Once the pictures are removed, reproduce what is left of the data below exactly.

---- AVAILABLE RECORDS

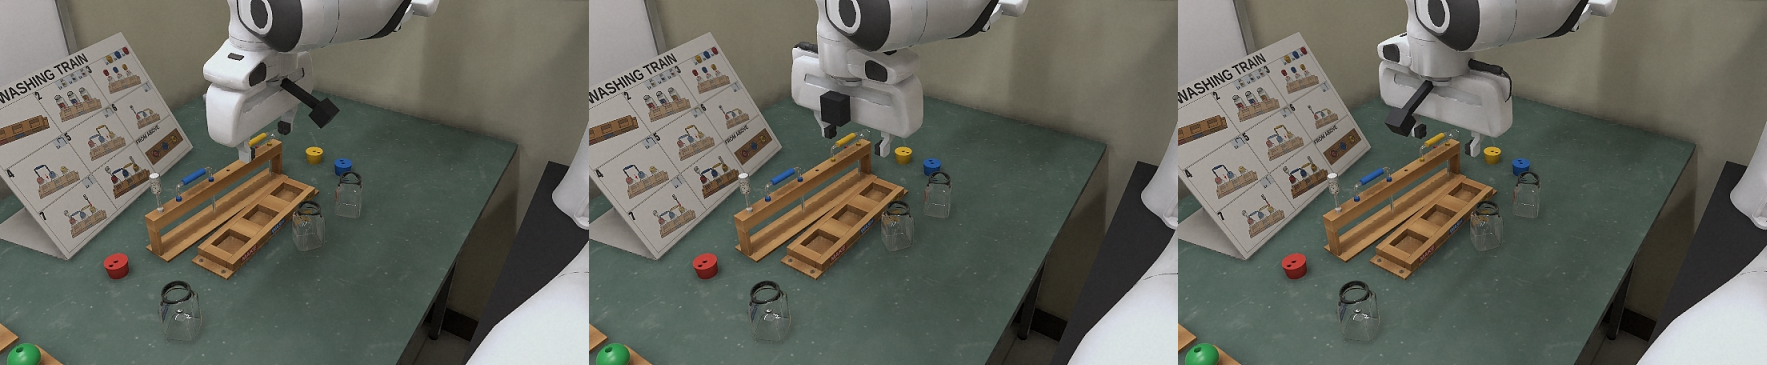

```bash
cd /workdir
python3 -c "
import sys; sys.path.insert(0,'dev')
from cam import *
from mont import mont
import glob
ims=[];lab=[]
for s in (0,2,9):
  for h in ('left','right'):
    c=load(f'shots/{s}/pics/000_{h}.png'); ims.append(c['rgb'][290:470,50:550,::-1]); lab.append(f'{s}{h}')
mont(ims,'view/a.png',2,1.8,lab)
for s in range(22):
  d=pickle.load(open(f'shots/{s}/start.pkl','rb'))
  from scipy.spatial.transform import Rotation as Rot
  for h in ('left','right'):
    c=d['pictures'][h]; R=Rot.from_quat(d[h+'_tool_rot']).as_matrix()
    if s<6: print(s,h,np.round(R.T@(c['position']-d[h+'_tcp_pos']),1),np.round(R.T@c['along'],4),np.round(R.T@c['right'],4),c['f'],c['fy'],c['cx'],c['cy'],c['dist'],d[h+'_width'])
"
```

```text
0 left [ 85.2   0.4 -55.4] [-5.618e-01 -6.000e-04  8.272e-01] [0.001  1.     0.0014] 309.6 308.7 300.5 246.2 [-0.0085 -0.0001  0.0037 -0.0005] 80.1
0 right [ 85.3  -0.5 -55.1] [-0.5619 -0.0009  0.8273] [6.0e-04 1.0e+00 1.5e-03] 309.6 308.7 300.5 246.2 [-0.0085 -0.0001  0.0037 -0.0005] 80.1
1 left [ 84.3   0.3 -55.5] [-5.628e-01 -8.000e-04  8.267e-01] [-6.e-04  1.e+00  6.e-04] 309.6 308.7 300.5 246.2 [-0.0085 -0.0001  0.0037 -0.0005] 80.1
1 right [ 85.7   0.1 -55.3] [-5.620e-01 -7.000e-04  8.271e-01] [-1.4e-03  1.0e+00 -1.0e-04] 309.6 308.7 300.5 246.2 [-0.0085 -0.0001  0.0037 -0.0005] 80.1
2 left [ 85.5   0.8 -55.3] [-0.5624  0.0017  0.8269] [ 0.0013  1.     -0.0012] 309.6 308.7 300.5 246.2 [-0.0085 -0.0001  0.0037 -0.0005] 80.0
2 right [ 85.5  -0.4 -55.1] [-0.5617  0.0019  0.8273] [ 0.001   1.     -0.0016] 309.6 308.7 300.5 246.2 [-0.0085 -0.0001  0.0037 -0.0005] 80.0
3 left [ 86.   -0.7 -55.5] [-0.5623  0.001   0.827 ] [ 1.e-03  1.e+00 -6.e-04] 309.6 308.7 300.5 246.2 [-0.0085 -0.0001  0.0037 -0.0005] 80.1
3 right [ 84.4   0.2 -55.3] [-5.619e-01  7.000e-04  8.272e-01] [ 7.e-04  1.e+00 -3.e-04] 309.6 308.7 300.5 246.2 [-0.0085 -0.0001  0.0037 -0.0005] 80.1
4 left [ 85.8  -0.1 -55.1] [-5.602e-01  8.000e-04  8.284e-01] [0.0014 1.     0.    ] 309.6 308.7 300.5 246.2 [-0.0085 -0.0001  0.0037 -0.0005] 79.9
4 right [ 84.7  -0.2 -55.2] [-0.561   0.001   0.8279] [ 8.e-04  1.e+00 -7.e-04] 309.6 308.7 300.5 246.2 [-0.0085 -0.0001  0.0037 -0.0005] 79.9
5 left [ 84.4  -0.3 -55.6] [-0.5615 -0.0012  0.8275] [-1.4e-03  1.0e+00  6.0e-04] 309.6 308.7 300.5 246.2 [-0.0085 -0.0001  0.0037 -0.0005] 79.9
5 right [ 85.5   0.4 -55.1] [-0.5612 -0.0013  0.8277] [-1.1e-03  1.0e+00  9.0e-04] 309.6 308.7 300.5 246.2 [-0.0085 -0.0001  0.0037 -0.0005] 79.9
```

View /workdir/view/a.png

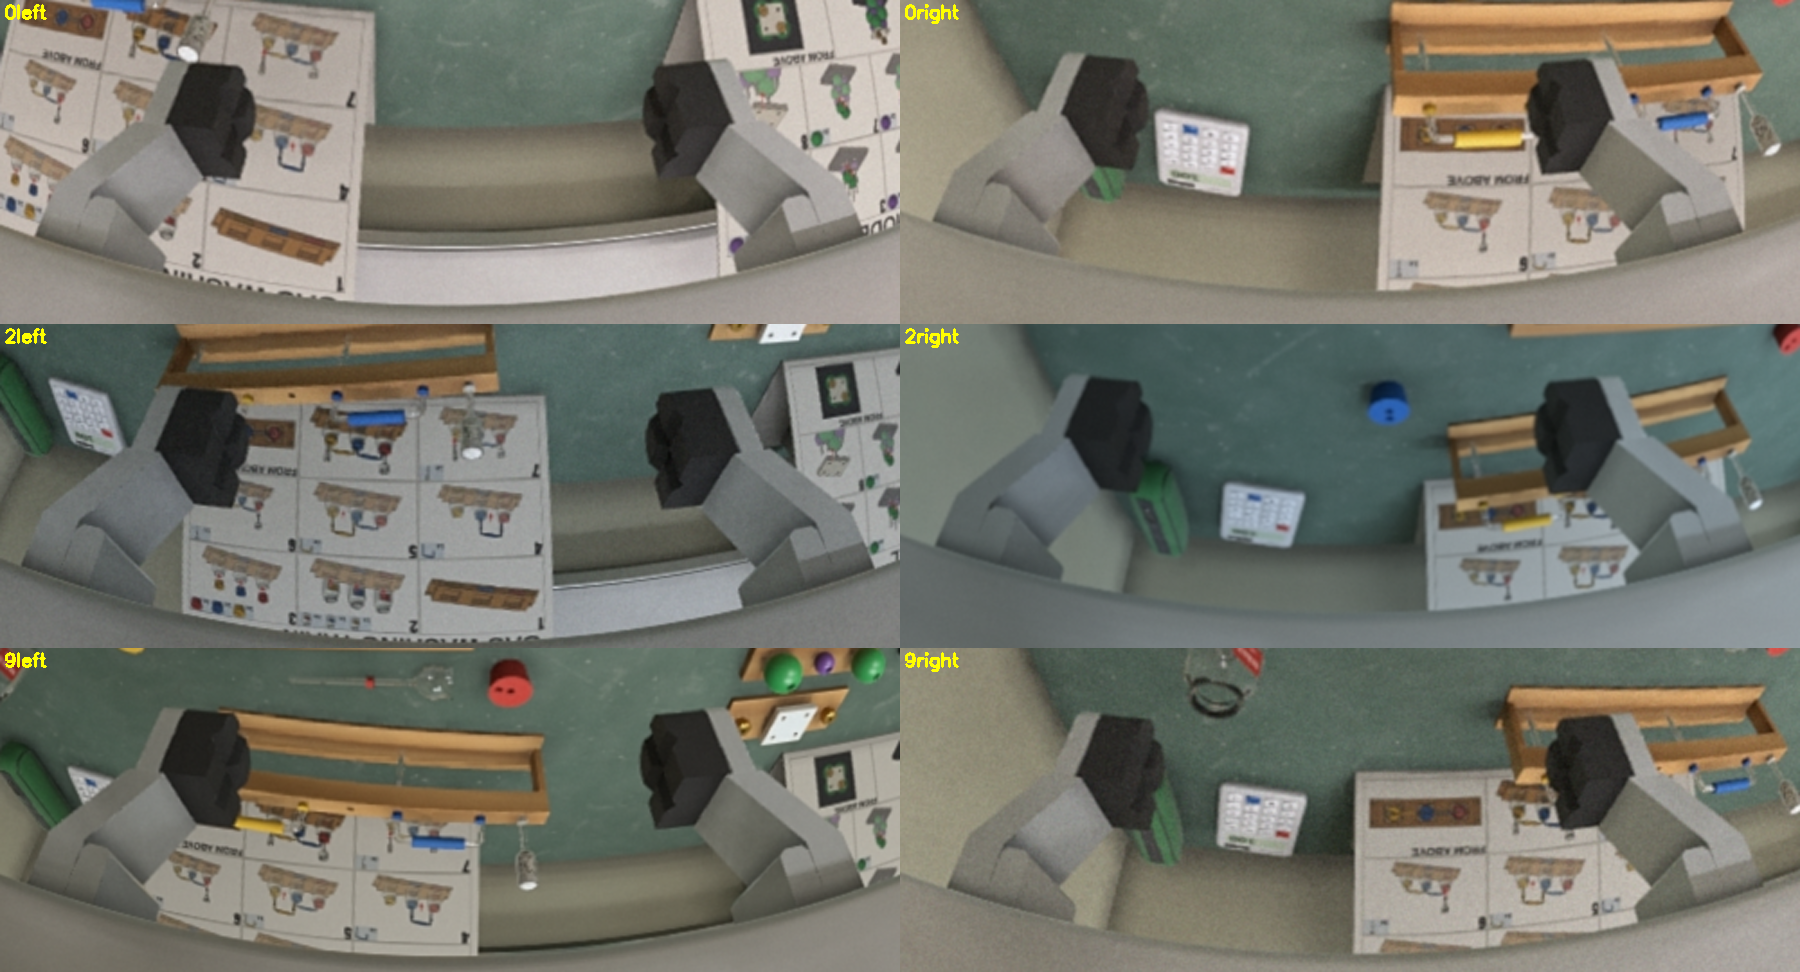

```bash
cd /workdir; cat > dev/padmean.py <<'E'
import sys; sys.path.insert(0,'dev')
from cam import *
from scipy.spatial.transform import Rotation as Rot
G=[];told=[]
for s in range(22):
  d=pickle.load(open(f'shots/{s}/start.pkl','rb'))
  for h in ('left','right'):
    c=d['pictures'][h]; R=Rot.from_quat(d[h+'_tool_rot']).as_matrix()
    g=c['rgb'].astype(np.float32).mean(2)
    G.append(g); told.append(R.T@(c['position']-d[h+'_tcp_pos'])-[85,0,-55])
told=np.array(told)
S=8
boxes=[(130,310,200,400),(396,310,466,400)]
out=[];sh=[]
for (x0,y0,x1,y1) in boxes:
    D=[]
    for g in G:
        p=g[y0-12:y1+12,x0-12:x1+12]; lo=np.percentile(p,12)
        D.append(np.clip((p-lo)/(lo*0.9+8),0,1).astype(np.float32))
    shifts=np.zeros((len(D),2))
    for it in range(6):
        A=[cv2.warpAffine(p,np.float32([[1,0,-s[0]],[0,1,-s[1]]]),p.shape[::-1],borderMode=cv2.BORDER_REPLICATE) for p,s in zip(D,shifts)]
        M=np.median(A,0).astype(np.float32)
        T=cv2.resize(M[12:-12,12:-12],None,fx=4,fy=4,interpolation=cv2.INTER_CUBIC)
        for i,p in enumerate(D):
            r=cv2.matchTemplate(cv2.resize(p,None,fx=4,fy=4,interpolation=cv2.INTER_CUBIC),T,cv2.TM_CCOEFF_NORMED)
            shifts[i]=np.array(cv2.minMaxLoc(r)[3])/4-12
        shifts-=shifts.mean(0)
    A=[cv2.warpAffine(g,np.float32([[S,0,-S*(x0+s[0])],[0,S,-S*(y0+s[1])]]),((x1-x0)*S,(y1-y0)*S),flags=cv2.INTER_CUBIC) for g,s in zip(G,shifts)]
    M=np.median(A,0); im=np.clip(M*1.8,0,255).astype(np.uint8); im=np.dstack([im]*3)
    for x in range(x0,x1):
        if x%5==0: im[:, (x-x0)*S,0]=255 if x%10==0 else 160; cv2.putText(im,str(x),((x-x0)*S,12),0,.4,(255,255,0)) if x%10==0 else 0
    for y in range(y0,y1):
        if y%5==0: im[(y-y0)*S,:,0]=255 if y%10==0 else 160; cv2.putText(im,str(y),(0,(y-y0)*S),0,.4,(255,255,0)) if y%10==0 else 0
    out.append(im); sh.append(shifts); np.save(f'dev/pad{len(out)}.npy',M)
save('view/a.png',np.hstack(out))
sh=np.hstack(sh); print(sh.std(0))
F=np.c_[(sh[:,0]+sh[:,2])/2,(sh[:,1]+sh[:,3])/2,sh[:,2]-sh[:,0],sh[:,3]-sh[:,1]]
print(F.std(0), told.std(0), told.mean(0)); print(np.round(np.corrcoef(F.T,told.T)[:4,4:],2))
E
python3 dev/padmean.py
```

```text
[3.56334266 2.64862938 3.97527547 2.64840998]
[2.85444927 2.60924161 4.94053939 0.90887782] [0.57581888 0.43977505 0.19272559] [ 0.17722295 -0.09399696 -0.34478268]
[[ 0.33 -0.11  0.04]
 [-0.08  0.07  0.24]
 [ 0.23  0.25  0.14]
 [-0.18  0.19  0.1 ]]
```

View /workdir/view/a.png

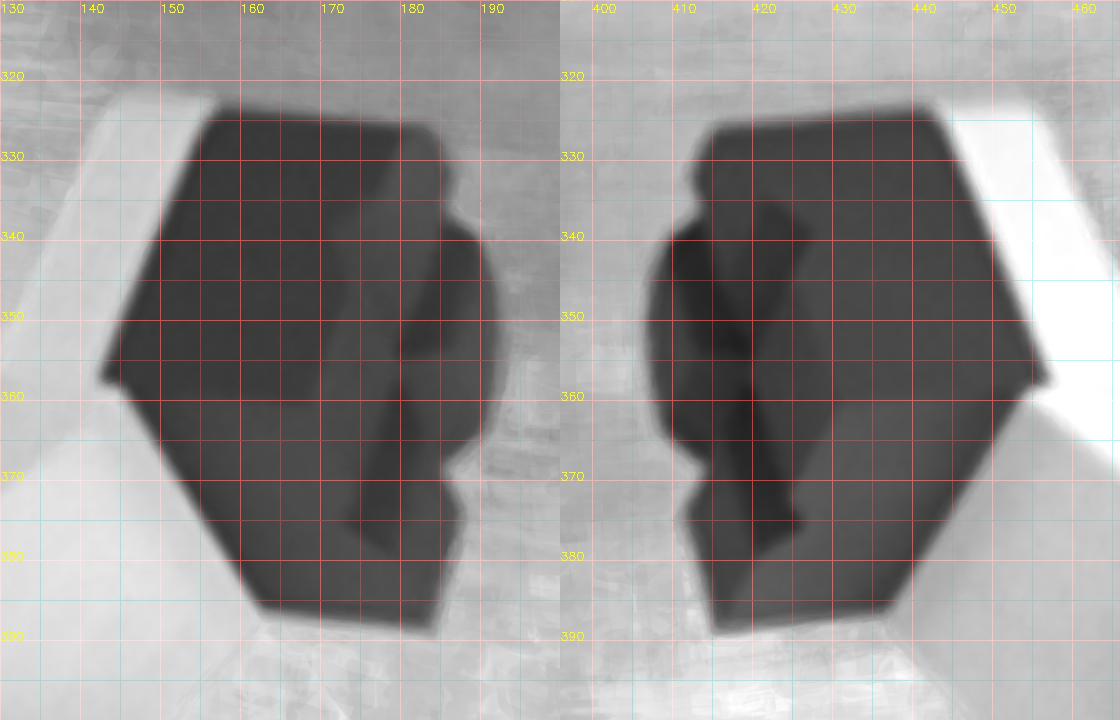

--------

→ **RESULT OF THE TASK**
```bash
cd /workdir
python3 -c "
import sys; sys.path.insert(0,'dev')
from cam import *
from mont import mont
import glob
ims=[];lab=[]
for s in (0,2,9):
  for h in ('left','right'):
    c=load(f'shots/{s}/pics/000_{h}.png'); ims.append(c['rgb'][290:470,50:550,::-1]); lab.append(f'{s}{h}')
mont(ims,'view/a.png',2,1.8,lab)
for s in range(22):
  d=pickle.load(open(f'shots/{s}/start.pkl','rb'))
  from scipy.spatial.transform import Rotation as Rot
  for h in ('left','right'):
    c=d['pictures'][h]; R=Rot.from_quat(d[h+'_tool_rot']).as_matrix()
    if s<6: print(s,h,np.round(R.T@(c['position']-d[h+'_tcp_pos']),1),np.round(R.T@c['along'],4),np.round(R.T@c['right'],4),c['f'],c['fy'],c['cx'],c['cy'],c['dist'],d[h+'_width'])
"
```

```text
0 left [ 85.2   0.4 -55.4] [-5.618e-01 -6.000e-04  8.272e-01] [0.001  1.     0.0014] 309.6 308.7 300.5 246.2 [-0.0085 -0.0001  0.0037 -0.0005] 80.1
0 right [ 85.3  -0.5 -55.1] [-0.5619 -0.0009  0.8273] [6.0e-04 1.0e+00 1.5e-03] 309.6 308.7 300.5 246.2 [-0.0085 -0.0001  0.0037 -0.0005] 80.1
1 left [ 84.3   0.3 -55.5] [-5.628e-01 -8.000e-04  8.267e-01] [-6.e-04  1.e+00  6.e-04] 309.6 308.7 300.5 246.2 [-0.0085 -0.0001  0.0037 -0.0005] 80.1
1 right [ 85.7   0.1 -55.3] [-5.620e-01 -7.000e-04  8.271e-01] [-1.4e-03  1.0e+00 -1.0e-04] 309.6 308.7 300.5 246.2 [-0.0085 -0.0001  0.0037 -0.0005] 80.1
2 left [ 85.5   0.8 -55.3] [-0.5624  0.0017  0.8269] [ 0.0013  1.     -0.0012] 309.6 308.7 300.5 246.2 [-0.0085 -0.0001  0.0037 -0.0005] 80.0
2 right [ 85.5  -0.4 -55.1] [-0.5617  0.0019  0.8273] [ 0.001   1.     -0.0016] 309.6 308.7 300.5 246.2 [-0.0085 -0.0001  0.0037 -0.0005] 80.0
3 left [ 86.   -0.7 -55.5] [-0.5623  0.001   0.827 ] [ 1.e-03  1.e+00 -6.e-04] 309.6 308.7 300.5 246.2 [-0.0085 -0.0001  0.0037 -0.0005] 80.1
3 right [ 84.4   0.2 -55.3] [-5.619e-01  7.000e-04  8.272e-01] [ 7.e-04  1.e+00 -3.e-04] 309.6 308.7 300.5 246.2 [-0.0085 -0.0001  0.0037 -0.0005] 80.1
4 left [ 85.8  -0.1 -55.1] [-5.602e-01  8.000e-04  8.284e-01] [0.0014 1.     0.    ] 309.6 308.7 300.5 246.2 [-0.0085 -0.0001  0.0037 -0.0005] 79.9
4 right [ 84.7  -0.2 -55.2] [-0.561   0.001   0.8279] [ 8.e-04  1.e+00 -7.e-04] 309.6 308.7 300.5 246.2 [-0.0085 -0.0001  0.0037 -0.0005] 79.9
5 left [ 84.4  -0.3 -55.6] [-0.5615 -0.0012  0.8275] [-1.4e-03  1.0e+00  6.0e-04] 309.6 308.7 300.5 246.2 [-0.0085 -0.0001  0.0037 -0.0005] 79.9
5 right [ 85.5   0.4 -55.1] [-0.5612 -0.0013  0.8277] [-1.1e-03  1.0e+00  9.0e-04] 309.6 308.7 300.5 246.2 [-0.0085 -0.0001  0.0037 -0.0005] 79.9
```

View /workdir/view/a.png


```bash
cd /workdir; cat > dev/padmean.py <<'E'
import sys; sys.path.insert(0,'dev')
from cam import *
from scipy.spatial.transform import Rotation as Rot
G=[];told=[]
for s in range(22):
  d=pickle.load(open(f'shots/{s}/start.pkl','rb'))
  for h in ('left','right'):
    c=d['pictures'][h]; R=Rot.from_quat(d[h+'_tool_rot']).as_matrix()
    g=c['rgb'].astype(np.float32).mean(2)
    G.append(g); told.append(R.T@(c['position']-d[h+'_tcp_pos'])-[85,0,-55])
told=np.array(told)
S=8
boxes=[(130,310,200,400),(396,310,466,400)]
out=[];sh=[]
for (x0,y0,x1,y1) in boxes:
    D=[]
    for g in G:
        p=g[y0-12:y1+12,x0-12:x1+12]; lo=np.percentile(p,12)
        D.append(np.clip((p-lo)/(lo*0.9+8),0,1).astype(np.float32))
    shifts=np.zeros((len(D),2))
    for it in range(6):
        A=[cv2.warpAffine(p,np.float32([[1,0,-s[0]],[0,1,-s[1]]]),p.shape[::-1],borderMode=cv2.BORDER_REPLICATE) for p,s in zip(D,shifts)]
        M=np.median(A,0).astype(np.float32)
        T=cv2.resize(M[12:-12,12:-12],None,fx=4,fy=4,interpolation=cv2.INTER_CUBIC)
        for i,p in enumerate(D):
            r=cv2.matchTemplate(cv2.resize(p,None,fx=4,fy=4,interpolation=cv2.INTER_CUBIC),T,cv2.TM_CCOEFF_NORMED)
            shifts[i]=np.array(cv2.minMaxLoc(r)[3])/4-12
        shifts-=shifts.mean(0)
    A=[cv2.warpAffine(g,np.float32([[S,0,-S*(x0+s[0])],[0,S,-S*(y0+s[1])]]),((x1-x0)*S,(y1-y0)*S),flags=cv2.INTER_CUBIC) for g,s in zip(G,shifts)]
    M=np.median(A,0); im=np.clip(M*1.8,0,255).astype(np.uint8); im=np.dstack([im]*3)
    for x in range(x0,x1):
        if x%5==0: im[:, (x-x0)*S,0]=255 if x%10==0 else 160; cv2.putText(im,str(x),((x-x0)*S,12),0,.4,(255,255,0)) if x%10==0 else 0
    for y in range(y0,y1):
        if y%5==0: im[(y-y0)*S,:,0]=255 if y%10==0 else 160; cv2.putText(im,str(y),(0,(y-y0)*S),0,.4,(255,255,0)) if y%10==0 else 0
    out.append(im); sh.append(shifts); np.save(f'dev/pad{len(out)}.npy',M)
save('view/a.png',np.hstack(out))
sh=np.hstack(sh); print(sh.std(0))
F=np.c_[(sh[:,0]+sh[:,2])/2,(sh[:,1]+sh[:,3])/2,sh[:,2]-sh[:,0],sh[:,3]-sh[:,1]]
print(F.std(0), told.std(0), told.mean(0)); print(np.round(np.corrcoef(F.T,told.T)[:4,4:],2))
E
python3 dev/padmean.py
```

```text
[3.56334266 2.64862938 3.97527547 2.64840998]
[2.85444927 2.60924161 4.94053939 0.90887782] [0.57581888 0.43977505 0.19272559] [ 0.17722295 -0.09399696 -0.34478268]
[[ 0.33 -0.11  0.04]
 [-0.08  0.07  0.24]
 [ 0.23  0.25  0.14]
 [-0.18  0.19  0.1 ]]
```

View /workdir/view/a.png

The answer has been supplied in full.